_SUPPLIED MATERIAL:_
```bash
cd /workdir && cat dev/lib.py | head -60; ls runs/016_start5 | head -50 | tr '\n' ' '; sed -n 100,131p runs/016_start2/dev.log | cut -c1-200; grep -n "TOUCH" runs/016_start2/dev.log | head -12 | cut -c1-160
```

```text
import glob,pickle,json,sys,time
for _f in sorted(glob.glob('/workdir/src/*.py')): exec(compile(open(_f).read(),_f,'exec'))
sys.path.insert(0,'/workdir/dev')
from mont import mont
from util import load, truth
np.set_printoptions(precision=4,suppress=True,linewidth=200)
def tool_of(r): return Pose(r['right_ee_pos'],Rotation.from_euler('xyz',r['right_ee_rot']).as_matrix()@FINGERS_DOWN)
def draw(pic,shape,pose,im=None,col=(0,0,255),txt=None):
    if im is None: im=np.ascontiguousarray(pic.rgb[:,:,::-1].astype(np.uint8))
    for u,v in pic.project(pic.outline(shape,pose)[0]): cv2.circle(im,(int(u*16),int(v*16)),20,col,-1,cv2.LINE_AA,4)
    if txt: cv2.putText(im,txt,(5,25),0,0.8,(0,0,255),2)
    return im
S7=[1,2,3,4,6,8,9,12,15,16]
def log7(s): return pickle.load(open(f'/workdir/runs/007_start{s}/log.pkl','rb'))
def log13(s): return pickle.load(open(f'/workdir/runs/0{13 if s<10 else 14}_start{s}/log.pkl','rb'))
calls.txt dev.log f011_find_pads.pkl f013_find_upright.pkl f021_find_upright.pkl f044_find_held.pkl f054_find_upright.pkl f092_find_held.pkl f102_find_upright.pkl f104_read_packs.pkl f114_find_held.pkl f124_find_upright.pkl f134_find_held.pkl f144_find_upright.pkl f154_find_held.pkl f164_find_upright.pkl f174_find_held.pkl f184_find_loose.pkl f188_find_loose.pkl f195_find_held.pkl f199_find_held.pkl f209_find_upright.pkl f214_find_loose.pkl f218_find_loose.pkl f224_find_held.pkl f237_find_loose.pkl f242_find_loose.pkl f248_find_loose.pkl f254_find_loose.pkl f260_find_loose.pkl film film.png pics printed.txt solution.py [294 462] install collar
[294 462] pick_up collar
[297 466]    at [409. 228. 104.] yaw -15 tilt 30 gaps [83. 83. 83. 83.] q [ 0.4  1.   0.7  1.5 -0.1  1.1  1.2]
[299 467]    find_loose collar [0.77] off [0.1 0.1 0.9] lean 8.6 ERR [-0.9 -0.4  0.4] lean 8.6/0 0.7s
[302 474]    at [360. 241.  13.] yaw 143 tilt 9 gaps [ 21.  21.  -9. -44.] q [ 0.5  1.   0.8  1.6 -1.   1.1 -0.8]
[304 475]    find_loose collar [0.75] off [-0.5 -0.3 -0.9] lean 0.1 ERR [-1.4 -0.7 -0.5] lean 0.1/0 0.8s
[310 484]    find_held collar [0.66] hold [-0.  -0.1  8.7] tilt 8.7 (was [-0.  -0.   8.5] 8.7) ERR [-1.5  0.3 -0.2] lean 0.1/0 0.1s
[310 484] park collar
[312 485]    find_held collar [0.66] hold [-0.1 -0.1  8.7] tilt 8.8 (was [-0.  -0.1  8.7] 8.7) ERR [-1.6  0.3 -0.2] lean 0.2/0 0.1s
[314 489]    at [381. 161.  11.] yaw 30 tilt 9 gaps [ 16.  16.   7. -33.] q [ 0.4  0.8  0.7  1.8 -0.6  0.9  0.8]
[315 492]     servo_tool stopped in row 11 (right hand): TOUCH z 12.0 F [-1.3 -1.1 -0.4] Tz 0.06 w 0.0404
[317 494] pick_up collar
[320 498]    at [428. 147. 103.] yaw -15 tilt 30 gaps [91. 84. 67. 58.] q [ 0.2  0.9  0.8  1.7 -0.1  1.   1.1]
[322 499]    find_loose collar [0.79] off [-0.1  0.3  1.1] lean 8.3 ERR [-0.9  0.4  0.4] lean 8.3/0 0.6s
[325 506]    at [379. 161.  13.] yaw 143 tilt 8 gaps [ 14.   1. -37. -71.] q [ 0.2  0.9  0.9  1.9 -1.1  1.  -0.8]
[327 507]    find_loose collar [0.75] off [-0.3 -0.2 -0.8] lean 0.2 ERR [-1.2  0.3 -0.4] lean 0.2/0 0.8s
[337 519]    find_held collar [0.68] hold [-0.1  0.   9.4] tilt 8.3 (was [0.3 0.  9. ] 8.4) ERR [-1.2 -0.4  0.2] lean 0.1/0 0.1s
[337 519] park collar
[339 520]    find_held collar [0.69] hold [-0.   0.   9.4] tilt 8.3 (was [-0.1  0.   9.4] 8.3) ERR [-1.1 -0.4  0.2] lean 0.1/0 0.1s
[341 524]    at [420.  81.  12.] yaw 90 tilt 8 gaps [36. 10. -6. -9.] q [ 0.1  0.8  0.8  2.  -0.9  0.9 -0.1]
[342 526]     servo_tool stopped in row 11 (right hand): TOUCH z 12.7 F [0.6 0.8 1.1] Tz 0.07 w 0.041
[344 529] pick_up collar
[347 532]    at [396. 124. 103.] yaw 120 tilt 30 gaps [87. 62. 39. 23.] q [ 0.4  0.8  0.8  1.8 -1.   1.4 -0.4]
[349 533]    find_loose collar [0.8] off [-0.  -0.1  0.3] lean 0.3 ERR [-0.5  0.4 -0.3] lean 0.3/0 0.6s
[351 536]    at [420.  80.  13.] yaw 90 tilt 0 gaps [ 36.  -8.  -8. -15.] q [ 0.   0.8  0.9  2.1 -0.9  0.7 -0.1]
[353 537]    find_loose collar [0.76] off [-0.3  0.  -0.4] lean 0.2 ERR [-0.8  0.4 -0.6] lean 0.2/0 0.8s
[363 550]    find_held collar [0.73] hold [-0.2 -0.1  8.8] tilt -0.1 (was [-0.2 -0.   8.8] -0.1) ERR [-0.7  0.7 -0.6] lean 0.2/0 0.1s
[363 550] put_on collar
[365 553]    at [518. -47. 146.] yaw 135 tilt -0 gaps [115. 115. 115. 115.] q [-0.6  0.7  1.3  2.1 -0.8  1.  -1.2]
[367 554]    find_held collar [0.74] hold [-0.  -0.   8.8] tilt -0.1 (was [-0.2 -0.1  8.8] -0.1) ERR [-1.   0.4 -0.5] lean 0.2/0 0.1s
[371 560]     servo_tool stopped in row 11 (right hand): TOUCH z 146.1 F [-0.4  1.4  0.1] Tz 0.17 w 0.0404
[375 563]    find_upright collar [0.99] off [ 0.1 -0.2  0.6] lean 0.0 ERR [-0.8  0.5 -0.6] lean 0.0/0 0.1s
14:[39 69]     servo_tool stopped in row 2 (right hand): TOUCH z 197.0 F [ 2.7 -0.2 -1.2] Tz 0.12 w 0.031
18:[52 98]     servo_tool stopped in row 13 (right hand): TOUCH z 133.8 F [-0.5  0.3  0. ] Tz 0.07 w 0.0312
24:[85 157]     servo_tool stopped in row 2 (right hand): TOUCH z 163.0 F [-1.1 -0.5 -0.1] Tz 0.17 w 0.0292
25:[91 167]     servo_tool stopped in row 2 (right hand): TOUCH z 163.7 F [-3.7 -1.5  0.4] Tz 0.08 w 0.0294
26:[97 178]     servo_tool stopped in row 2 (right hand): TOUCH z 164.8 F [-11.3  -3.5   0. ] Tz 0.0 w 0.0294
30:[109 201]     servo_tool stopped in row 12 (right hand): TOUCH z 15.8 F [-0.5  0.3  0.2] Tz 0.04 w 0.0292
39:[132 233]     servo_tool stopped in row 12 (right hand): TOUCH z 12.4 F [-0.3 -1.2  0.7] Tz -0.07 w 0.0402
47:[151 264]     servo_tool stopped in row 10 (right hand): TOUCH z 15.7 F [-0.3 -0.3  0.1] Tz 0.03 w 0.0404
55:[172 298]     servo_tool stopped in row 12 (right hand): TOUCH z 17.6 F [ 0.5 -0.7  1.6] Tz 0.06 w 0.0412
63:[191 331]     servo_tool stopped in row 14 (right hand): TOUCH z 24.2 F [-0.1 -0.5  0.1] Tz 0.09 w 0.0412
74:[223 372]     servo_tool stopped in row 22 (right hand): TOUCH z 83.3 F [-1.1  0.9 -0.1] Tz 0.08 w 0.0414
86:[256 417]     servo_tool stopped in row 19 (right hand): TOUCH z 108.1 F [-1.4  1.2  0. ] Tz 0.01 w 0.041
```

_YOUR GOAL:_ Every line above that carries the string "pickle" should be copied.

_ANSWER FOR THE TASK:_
import glob,pickle,json,sys,time
def log7(s): return pickle.load(open(f'/workdir/runs/007_start{s}/log.pkl','rb'))
def log13(s): return pickle.load(open(f'/workdir/runs/0{13 if s<10 else 14}_start{s}/log.pkl','rb'))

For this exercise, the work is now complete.